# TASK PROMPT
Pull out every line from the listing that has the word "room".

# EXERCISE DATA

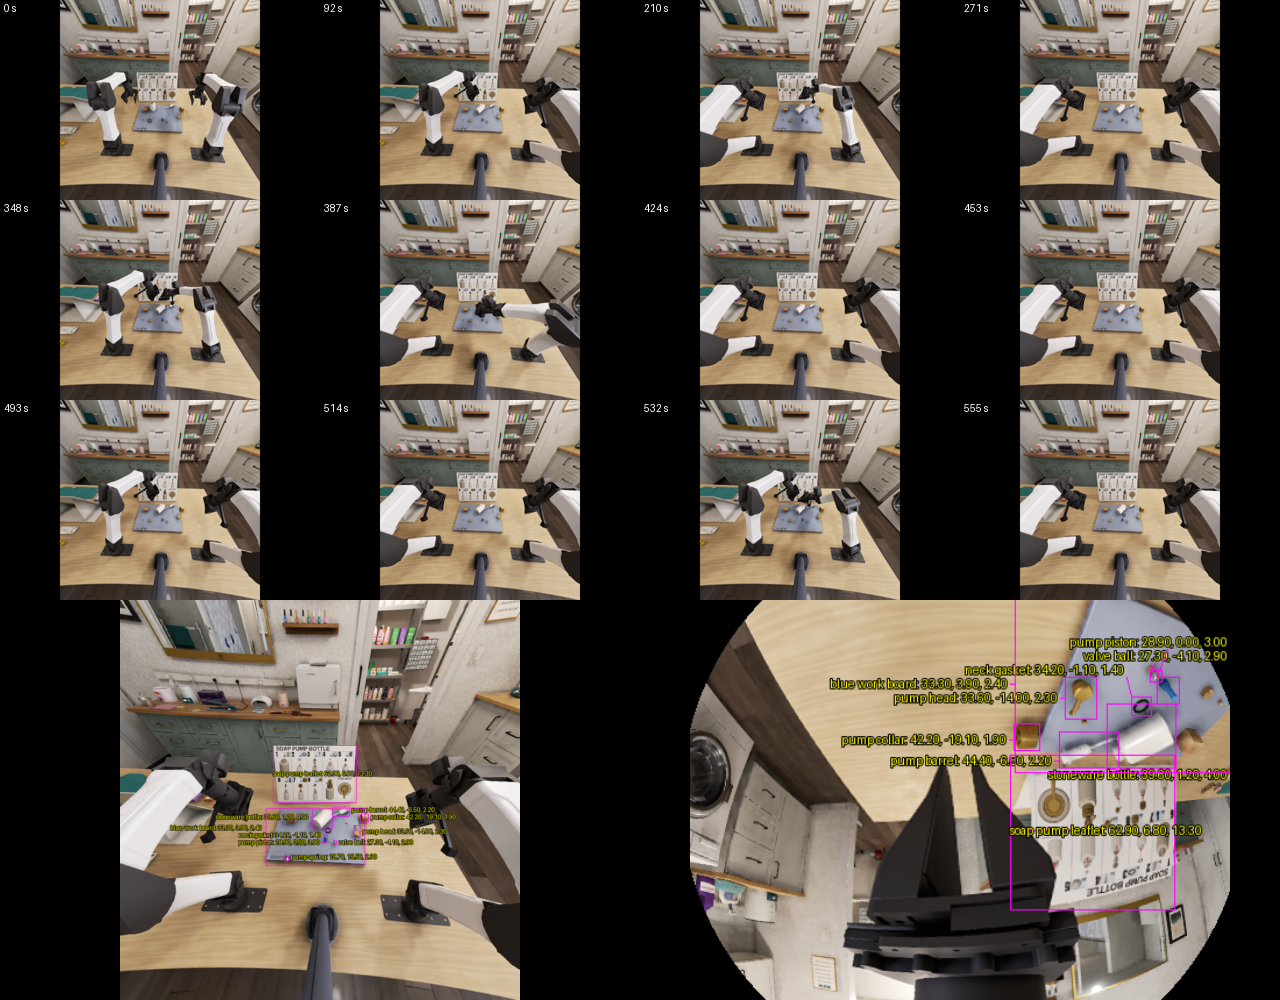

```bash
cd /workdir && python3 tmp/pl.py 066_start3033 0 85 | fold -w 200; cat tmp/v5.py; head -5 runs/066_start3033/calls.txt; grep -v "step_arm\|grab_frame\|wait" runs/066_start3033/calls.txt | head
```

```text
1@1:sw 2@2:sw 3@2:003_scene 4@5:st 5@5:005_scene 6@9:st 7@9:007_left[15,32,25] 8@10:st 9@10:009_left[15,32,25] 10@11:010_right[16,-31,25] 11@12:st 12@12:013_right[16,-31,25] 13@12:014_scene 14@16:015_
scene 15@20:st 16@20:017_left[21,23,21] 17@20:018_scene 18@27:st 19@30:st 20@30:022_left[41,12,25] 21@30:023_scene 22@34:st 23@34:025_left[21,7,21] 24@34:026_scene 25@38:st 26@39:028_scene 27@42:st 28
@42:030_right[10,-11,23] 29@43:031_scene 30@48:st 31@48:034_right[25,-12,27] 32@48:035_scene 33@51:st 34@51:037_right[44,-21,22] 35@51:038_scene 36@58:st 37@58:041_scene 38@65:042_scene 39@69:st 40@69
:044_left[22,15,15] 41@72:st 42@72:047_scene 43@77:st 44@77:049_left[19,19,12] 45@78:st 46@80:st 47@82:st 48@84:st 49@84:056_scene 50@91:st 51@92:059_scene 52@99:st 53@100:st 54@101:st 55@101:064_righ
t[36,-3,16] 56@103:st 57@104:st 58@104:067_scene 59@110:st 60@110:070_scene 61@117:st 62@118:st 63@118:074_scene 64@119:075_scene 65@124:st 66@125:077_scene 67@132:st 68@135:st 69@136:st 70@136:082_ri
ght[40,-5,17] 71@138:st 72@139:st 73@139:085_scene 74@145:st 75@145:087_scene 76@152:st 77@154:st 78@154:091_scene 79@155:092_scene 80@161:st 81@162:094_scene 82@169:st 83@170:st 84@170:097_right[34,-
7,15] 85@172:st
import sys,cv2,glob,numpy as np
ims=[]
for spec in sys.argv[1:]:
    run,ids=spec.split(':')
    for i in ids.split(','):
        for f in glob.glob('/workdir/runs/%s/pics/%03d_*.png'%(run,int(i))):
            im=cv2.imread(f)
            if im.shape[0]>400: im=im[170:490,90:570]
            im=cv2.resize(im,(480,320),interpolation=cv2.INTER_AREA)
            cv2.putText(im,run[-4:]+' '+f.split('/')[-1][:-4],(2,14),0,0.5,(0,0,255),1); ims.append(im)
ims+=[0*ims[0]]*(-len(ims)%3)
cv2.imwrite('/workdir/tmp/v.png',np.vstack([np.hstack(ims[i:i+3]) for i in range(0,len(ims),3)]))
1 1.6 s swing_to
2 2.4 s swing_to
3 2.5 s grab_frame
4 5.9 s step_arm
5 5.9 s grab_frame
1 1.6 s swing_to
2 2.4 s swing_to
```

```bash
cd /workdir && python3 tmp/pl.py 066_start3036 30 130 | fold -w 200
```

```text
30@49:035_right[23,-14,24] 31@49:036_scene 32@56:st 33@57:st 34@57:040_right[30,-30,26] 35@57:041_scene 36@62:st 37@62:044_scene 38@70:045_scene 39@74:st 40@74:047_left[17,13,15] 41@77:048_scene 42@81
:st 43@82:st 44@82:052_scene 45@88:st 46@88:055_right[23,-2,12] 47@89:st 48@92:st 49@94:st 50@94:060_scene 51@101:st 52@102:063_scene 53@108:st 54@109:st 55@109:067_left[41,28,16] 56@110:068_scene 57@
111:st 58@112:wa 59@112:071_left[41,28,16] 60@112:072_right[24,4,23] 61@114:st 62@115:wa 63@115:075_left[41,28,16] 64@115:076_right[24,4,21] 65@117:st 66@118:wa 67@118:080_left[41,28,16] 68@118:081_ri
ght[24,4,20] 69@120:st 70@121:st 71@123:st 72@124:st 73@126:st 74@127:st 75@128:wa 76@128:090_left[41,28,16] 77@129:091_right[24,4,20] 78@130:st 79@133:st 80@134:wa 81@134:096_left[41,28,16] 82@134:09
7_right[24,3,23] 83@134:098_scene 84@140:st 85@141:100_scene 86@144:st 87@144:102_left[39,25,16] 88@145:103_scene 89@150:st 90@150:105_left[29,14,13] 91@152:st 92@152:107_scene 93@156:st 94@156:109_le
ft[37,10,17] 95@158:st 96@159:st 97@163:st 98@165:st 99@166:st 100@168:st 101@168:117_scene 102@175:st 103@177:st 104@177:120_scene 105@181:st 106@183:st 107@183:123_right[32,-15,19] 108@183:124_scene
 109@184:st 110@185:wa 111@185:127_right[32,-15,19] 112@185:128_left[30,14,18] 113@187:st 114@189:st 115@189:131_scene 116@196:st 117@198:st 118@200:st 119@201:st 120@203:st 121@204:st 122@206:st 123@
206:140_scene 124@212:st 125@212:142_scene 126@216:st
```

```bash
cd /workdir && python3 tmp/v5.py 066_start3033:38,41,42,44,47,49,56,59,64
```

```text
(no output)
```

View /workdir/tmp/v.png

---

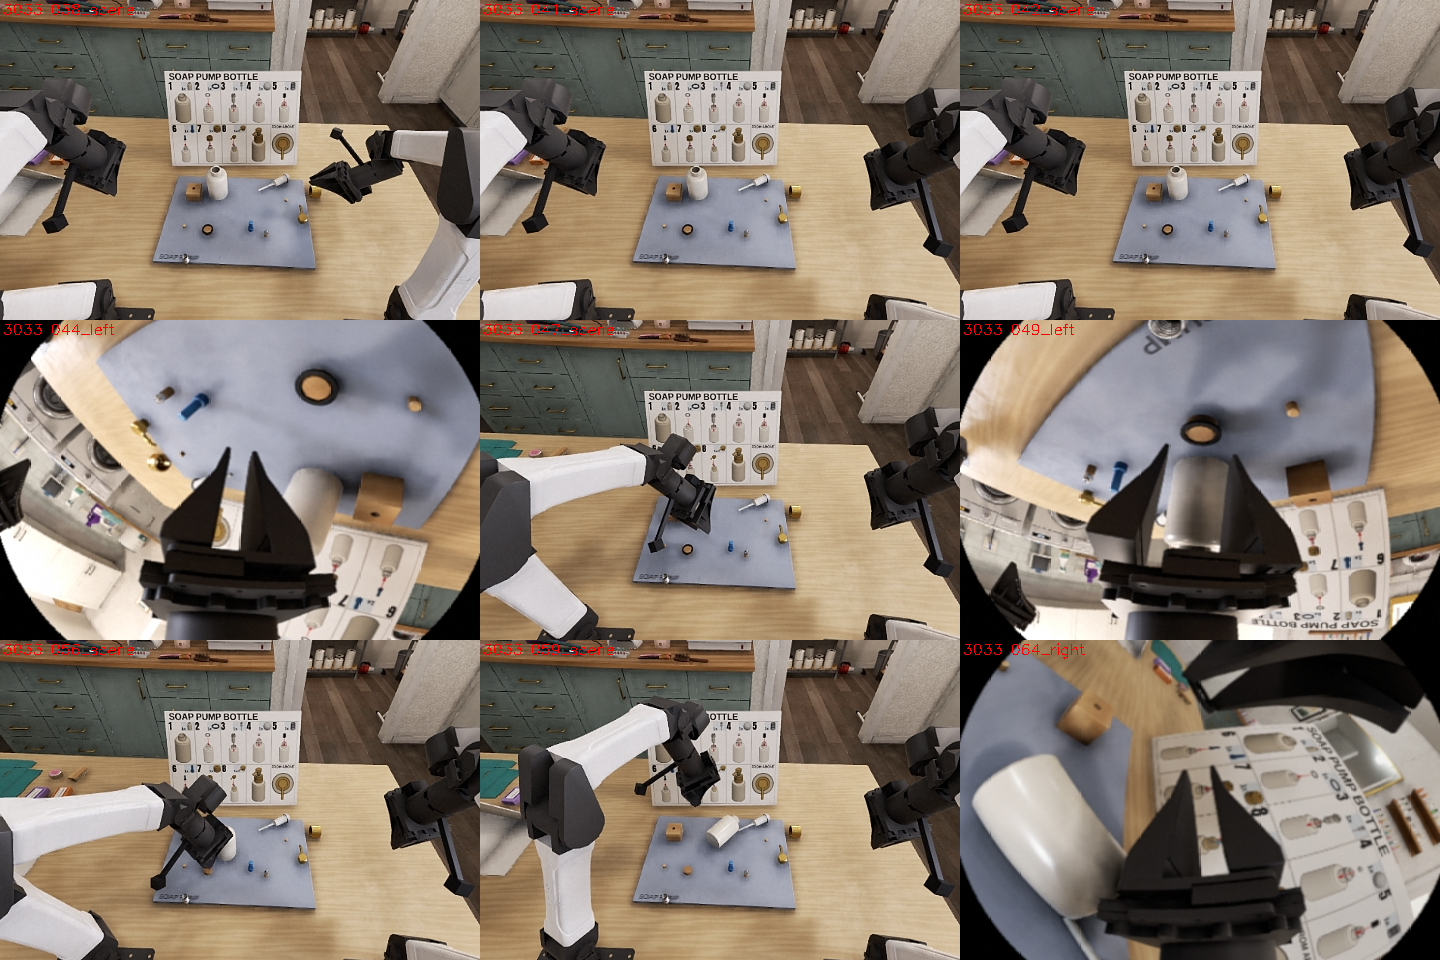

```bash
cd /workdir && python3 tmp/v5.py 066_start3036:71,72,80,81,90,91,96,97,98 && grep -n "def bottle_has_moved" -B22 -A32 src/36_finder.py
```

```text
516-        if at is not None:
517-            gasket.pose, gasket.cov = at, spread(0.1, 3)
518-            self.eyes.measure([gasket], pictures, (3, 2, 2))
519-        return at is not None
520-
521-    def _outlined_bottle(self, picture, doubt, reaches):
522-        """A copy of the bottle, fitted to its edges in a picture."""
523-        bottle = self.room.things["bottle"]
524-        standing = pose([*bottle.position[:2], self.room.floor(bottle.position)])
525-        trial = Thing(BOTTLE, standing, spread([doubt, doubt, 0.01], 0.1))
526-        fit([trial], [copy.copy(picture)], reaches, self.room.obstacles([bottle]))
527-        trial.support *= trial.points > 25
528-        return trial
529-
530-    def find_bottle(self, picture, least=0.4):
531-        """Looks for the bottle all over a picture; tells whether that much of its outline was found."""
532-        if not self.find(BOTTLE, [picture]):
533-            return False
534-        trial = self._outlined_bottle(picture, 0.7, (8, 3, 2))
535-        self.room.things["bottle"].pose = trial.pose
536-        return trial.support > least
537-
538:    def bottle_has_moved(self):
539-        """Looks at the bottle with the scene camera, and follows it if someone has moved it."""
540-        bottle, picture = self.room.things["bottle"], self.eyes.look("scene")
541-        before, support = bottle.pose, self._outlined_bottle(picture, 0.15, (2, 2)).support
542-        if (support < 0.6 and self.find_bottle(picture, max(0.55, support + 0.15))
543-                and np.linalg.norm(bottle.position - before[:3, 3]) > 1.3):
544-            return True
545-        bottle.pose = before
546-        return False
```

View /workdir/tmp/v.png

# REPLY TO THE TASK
523-        bottle = self.room.things["bottle"]
524-        standing = pose([*bottle.position[:2], self.room.floor(bottle.position)])
526-        fit([trial], [copy.copy(picture)], reaches, self.room.obstacles([bottle]))
535-        self.room.things["bottle"].pose = trial.pose
540-        bottle, picture = self.room.things["bottle"], self.eyes.look("scene")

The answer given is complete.